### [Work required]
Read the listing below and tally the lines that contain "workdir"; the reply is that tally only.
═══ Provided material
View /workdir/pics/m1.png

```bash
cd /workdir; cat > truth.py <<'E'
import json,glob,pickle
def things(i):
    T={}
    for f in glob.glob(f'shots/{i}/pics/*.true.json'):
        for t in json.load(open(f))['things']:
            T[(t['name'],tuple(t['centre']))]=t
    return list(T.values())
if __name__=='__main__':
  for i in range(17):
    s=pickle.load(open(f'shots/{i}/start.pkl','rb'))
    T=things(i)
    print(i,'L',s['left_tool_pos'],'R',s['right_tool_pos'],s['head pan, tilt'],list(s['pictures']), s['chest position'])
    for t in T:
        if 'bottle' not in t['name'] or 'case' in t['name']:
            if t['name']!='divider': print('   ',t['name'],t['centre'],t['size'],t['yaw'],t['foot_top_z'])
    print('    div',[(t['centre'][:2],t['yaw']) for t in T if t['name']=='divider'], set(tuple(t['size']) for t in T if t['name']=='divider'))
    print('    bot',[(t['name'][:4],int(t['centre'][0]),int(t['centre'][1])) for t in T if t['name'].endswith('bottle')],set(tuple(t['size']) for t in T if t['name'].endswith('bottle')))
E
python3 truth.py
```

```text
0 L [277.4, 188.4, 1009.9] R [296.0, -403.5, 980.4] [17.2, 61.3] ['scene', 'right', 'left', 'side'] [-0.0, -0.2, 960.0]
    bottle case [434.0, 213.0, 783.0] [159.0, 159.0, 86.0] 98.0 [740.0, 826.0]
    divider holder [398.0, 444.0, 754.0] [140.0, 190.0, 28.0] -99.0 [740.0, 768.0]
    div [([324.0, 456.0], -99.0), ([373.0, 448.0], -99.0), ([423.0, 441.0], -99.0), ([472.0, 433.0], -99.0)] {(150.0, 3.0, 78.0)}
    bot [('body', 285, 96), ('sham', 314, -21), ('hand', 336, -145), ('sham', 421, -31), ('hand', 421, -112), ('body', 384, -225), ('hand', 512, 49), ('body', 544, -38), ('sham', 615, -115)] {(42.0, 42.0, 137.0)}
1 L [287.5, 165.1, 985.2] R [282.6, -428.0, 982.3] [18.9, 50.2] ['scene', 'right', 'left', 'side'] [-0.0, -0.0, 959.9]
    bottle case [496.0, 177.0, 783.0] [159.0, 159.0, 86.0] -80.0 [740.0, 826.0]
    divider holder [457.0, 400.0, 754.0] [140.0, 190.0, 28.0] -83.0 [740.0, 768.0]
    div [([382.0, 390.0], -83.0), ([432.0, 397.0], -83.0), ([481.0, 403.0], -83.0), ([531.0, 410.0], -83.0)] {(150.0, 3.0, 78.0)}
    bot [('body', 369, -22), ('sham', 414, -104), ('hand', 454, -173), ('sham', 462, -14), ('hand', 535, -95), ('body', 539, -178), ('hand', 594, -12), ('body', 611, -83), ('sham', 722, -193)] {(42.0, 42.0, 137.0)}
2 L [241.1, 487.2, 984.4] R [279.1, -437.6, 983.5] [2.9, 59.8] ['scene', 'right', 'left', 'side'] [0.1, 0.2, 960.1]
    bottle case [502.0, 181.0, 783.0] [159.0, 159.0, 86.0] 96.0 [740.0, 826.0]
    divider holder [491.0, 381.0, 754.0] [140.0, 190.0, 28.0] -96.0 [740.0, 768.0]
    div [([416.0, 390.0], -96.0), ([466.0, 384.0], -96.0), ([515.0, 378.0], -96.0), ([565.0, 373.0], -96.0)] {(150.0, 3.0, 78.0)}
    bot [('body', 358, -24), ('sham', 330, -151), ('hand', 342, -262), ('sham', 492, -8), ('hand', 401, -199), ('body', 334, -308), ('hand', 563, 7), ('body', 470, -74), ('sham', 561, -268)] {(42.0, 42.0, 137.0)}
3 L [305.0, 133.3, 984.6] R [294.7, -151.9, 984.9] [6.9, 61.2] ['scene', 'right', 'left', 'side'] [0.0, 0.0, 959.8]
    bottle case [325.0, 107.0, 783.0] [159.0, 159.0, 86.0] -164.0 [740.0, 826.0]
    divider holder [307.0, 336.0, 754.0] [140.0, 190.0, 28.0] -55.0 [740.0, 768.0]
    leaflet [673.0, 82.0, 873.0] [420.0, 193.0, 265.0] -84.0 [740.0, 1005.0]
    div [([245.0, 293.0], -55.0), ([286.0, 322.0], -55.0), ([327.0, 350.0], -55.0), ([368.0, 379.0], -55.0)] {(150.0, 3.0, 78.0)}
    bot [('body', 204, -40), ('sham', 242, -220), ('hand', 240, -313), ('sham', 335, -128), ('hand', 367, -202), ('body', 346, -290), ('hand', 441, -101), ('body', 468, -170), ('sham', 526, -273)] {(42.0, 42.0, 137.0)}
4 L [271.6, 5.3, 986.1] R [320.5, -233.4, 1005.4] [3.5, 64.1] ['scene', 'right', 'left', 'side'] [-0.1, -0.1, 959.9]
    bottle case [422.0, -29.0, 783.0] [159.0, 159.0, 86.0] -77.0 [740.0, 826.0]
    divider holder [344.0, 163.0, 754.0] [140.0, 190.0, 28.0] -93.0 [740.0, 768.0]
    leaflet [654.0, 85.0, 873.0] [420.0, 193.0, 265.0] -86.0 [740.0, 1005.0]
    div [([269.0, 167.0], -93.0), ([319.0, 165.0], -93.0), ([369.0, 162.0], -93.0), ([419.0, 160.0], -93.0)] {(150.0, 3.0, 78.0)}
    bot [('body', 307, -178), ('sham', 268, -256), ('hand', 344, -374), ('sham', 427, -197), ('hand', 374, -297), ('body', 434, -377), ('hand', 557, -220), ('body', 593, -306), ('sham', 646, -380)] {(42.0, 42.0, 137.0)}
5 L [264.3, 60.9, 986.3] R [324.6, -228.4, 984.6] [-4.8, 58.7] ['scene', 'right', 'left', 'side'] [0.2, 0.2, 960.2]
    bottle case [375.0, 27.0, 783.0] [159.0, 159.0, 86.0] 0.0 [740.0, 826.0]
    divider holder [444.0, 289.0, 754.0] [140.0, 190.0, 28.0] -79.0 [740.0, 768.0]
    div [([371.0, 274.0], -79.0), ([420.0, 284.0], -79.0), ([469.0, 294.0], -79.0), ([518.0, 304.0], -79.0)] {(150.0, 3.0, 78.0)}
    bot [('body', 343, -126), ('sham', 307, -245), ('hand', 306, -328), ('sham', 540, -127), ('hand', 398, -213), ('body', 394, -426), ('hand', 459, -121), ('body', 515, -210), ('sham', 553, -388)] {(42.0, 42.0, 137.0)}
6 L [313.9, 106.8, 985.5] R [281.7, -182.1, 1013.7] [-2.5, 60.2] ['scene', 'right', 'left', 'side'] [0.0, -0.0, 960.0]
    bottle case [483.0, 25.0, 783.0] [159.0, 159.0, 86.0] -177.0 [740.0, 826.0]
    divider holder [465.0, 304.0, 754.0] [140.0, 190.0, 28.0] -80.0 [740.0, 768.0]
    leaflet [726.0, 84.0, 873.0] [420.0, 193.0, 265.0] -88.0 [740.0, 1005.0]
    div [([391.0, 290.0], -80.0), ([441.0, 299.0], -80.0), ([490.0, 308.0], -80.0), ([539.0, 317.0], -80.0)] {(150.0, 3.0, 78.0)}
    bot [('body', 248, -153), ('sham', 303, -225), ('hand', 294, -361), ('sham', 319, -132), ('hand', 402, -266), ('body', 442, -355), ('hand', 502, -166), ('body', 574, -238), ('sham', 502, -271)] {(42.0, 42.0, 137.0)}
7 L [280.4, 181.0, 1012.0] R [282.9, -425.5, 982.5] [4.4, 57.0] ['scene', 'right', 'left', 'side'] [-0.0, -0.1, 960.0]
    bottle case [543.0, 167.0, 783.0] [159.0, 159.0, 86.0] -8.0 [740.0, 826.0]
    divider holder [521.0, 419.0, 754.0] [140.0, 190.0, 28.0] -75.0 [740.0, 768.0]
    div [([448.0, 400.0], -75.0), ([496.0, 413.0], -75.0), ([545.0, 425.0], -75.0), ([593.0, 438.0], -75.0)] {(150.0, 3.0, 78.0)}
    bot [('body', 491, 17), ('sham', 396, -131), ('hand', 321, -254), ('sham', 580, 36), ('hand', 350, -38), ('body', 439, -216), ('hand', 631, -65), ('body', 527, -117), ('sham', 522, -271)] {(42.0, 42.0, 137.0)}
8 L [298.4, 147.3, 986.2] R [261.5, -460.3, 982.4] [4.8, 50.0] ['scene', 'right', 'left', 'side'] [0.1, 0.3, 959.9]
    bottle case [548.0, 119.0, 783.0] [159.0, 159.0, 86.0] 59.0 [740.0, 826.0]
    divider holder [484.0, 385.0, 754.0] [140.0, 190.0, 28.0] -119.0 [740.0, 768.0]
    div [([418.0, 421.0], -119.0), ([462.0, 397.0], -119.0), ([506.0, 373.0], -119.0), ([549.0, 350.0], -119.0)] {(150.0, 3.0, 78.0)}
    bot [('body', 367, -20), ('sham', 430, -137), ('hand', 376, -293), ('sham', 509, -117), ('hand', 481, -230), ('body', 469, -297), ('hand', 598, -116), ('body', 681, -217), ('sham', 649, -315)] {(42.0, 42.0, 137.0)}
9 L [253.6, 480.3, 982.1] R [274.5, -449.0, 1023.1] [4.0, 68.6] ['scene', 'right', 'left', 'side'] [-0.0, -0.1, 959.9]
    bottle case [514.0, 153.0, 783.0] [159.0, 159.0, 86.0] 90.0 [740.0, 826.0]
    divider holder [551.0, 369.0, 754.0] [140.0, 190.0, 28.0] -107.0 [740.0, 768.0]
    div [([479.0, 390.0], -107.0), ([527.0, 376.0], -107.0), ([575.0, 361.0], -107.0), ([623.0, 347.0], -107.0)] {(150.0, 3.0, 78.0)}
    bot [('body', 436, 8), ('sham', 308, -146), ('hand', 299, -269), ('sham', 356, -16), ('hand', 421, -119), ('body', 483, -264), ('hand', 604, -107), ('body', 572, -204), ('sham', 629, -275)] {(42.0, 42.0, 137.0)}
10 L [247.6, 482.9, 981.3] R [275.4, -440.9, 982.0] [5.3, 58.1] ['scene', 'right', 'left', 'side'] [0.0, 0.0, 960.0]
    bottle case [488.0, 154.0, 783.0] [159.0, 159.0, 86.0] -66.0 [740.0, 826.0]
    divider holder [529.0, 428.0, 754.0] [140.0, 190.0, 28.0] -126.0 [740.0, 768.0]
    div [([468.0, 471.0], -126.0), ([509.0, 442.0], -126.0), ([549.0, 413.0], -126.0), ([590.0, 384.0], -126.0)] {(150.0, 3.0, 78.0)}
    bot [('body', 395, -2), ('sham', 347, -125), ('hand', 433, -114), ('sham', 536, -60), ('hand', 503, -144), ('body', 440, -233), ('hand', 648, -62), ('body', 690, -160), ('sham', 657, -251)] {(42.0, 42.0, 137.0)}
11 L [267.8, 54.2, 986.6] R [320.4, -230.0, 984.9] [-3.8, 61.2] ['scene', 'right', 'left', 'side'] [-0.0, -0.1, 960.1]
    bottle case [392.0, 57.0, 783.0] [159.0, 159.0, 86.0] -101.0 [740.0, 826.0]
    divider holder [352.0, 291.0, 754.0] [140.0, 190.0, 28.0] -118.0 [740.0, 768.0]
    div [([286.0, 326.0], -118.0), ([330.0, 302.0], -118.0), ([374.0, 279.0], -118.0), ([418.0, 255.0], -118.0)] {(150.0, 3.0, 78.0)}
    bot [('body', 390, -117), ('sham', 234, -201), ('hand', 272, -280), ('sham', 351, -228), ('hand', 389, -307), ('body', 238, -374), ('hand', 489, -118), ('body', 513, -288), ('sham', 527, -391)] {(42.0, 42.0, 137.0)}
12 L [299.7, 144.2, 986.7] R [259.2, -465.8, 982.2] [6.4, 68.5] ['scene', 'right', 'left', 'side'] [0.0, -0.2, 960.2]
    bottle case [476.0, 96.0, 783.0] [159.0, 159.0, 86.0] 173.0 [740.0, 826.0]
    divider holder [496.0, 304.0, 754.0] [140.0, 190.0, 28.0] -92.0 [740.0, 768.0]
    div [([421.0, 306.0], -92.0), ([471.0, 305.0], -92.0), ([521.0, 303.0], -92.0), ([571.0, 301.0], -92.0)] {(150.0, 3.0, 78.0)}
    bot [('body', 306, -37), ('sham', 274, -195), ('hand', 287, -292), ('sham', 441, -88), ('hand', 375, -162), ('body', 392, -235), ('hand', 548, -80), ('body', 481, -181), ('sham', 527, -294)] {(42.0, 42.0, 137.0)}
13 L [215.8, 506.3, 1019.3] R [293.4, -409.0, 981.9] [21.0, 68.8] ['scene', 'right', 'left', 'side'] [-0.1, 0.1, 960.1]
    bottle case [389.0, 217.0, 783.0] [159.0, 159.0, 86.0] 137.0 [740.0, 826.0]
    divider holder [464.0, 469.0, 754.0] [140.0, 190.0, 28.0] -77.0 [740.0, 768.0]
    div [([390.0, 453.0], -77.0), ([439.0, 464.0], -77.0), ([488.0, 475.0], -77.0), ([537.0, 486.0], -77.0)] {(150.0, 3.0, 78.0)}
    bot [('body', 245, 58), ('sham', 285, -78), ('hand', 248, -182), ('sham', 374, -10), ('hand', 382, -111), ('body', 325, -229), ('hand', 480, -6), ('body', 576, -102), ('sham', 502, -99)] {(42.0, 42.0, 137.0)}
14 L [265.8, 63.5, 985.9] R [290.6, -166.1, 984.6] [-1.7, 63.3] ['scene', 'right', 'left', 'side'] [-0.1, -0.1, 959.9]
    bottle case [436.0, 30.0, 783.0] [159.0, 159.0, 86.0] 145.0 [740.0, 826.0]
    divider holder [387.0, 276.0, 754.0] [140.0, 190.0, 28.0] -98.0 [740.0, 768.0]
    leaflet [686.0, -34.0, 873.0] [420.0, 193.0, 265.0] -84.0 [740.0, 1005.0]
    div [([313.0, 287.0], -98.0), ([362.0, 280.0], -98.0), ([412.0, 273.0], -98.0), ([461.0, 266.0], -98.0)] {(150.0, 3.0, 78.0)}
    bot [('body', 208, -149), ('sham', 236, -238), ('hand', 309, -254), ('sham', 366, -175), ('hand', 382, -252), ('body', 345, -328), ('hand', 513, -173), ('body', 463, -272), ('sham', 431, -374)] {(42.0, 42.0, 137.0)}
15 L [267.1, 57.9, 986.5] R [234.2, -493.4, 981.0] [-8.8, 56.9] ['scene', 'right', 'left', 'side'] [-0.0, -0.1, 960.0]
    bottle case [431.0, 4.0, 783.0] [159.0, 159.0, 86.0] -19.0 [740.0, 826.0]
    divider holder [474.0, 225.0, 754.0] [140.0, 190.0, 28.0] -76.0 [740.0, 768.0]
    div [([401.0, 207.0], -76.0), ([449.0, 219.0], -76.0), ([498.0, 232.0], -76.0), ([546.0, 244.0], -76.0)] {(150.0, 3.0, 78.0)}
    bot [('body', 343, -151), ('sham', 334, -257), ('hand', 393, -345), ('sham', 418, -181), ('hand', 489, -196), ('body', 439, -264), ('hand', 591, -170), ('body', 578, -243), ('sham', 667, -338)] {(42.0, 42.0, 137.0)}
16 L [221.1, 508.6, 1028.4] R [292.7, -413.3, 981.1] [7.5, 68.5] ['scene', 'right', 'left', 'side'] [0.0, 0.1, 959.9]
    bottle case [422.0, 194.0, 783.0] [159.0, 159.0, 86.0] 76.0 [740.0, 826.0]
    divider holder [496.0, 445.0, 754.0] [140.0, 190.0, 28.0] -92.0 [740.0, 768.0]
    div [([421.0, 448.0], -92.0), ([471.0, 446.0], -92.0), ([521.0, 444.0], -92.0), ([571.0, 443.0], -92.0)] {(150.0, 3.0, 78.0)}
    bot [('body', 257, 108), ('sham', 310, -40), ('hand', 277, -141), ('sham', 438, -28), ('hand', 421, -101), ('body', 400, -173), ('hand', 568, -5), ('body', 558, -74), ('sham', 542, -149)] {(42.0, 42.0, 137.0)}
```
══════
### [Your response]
2